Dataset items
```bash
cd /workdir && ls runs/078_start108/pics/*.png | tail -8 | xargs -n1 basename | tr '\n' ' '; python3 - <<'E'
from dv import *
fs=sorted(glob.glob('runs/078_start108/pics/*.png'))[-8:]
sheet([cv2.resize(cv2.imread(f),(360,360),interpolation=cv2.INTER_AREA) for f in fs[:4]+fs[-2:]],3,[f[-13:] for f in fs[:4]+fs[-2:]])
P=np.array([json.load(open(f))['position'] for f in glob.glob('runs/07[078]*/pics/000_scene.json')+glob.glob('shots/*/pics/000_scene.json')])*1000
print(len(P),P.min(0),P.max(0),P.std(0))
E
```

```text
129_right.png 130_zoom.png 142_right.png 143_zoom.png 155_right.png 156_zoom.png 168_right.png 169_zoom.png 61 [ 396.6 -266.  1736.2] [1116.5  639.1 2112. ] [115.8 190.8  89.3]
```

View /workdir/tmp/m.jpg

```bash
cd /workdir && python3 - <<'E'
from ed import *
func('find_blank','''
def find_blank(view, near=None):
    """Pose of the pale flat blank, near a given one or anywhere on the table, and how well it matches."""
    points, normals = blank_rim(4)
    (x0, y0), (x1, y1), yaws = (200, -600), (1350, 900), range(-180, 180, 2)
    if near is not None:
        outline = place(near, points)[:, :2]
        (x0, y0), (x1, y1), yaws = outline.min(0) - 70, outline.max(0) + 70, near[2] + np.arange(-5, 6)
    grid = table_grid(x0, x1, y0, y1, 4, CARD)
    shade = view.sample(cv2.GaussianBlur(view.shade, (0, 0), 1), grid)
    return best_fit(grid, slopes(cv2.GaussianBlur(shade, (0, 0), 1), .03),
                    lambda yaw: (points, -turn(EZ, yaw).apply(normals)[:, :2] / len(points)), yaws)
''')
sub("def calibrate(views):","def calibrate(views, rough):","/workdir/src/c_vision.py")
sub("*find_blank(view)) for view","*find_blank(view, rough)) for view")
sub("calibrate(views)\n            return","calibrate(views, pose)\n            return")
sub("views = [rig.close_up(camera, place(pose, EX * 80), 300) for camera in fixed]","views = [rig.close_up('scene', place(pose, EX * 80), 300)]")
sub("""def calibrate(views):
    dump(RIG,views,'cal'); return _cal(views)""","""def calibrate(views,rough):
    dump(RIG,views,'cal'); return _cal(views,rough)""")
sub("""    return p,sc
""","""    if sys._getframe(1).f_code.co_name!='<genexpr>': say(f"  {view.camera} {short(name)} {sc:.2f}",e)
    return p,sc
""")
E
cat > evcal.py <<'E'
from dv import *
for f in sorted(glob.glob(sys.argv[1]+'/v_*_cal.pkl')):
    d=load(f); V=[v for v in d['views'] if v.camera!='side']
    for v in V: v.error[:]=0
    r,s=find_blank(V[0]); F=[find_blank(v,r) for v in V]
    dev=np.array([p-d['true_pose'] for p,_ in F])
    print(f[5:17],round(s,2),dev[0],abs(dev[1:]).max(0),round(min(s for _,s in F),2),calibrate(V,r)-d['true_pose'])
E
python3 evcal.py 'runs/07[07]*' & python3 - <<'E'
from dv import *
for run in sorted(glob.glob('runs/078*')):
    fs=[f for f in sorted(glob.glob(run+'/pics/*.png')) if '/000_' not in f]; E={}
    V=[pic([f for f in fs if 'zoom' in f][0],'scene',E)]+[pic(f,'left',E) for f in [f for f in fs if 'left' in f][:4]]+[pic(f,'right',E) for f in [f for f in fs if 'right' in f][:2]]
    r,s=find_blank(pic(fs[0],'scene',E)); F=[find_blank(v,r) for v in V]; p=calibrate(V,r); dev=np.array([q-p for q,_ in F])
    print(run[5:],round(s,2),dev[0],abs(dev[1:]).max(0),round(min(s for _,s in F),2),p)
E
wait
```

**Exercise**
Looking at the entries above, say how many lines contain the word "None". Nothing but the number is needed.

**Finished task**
2